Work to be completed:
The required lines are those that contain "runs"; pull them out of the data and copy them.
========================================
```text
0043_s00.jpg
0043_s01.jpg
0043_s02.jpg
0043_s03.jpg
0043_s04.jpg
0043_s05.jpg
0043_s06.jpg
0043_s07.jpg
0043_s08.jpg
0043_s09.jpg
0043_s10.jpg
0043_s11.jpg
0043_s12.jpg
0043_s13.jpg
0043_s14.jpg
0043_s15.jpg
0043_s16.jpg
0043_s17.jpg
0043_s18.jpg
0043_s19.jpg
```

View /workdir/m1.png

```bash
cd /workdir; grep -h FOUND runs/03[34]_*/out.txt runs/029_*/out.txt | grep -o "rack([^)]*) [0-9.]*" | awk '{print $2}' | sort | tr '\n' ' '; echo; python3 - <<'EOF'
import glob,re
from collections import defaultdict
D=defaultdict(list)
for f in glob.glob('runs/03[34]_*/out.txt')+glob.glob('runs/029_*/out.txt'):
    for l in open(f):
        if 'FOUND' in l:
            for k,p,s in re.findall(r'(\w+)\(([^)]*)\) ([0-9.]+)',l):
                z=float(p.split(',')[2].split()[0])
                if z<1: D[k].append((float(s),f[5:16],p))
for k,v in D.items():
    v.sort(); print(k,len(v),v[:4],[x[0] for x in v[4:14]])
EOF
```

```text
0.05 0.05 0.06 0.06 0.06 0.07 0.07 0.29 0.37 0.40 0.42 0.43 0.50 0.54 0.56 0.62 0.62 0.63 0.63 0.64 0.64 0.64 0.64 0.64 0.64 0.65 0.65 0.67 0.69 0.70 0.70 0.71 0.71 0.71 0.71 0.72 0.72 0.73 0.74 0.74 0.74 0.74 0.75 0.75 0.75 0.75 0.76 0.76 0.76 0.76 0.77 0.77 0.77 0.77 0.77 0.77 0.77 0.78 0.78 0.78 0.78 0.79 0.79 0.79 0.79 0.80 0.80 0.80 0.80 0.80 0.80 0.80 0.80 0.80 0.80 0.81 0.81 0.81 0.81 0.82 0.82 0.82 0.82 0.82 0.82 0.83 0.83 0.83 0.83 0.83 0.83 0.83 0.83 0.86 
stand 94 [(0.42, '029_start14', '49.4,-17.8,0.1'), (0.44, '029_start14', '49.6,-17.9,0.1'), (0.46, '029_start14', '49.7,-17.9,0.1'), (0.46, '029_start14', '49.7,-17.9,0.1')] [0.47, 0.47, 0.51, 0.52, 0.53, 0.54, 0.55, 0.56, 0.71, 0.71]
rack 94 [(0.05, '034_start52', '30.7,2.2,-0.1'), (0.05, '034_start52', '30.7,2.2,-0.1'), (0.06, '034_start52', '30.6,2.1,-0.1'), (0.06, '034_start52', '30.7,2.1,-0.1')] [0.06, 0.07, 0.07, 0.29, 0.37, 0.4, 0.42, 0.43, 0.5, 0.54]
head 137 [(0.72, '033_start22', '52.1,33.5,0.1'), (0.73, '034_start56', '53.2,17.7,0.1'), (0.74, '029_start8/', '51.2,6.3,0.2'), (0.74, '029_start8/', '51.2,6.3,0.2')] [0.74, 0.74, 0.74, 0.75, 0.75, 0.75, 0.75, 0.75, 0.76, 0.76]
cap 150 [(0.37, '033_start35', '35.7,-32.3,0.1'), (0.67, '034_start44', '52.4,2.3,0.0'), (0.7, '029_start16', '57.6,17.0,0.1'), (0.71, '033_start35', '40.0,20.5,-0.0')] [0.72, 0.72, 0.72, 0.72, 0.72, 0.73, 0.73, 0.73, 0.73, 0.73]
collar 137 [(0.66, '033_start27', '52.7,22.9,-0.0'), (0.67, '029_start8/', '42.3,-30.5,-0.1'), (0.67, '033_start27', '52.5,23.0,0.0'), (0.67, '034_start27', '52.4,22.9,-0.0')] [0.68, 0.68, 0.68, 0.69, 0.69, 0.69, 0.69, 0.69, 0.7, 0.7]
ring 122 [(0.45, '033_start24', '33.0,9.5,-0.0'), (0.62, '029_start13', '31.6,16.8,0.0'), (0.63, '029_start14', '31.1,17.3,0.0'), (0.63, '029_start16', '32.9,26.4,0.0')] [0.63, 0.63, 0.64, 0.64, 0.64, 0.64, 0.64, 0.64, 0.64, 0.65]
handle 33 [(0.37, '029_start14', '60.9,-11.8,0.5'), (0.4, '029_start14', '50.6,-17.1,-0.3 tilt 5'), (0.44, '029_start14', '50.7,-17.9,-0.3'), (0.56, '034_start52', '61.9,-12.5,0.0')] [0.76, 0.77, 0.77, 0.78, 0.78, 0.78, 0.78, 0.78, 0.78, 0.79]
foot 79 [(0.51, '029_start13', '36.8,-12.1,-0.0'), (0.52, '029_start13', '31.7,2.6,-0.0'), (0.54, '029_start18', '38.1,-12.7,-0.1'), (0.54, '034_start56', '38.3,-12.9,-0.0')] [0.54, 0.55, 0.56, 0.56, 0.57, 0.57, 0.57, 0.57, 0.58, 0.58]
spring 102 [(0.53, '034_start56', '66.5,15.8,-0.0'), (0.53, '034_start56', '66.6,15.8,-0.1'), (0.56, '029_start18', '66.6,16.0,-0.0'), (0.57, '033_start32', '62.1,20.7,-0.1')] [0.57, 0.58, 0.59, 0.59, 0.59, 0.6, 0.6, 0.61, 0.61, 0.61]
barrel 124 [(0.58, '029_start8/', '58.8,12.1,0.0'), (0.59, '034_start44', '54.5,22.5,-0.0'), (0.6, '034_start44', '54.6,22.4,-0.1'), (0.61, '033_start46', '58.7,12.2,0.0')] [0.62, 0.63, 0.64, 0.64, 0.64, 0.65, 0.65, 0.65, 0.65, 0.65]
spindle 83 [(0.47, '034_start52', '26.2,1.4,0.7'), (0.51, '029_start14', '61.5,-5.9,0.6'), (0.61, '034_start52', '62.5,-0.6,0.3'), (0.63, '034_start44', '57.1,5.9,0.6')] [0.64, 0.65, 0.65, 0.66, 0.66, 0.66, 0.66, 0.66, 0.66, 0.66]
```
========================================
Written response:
cd /workdir; grep -h FOUND runs/03[34]_*/out.txt runs/029_*/out.txt | grep -o "rack([^)]*) [0-9.]*" | awk '{print $2}' | sort | tr '\n' ' '; echo; python3 - <<'EOF'
for f in glob.glob('runs/03[34]_*/out.txt')+glob.glob('runs/029_*/out.txt'):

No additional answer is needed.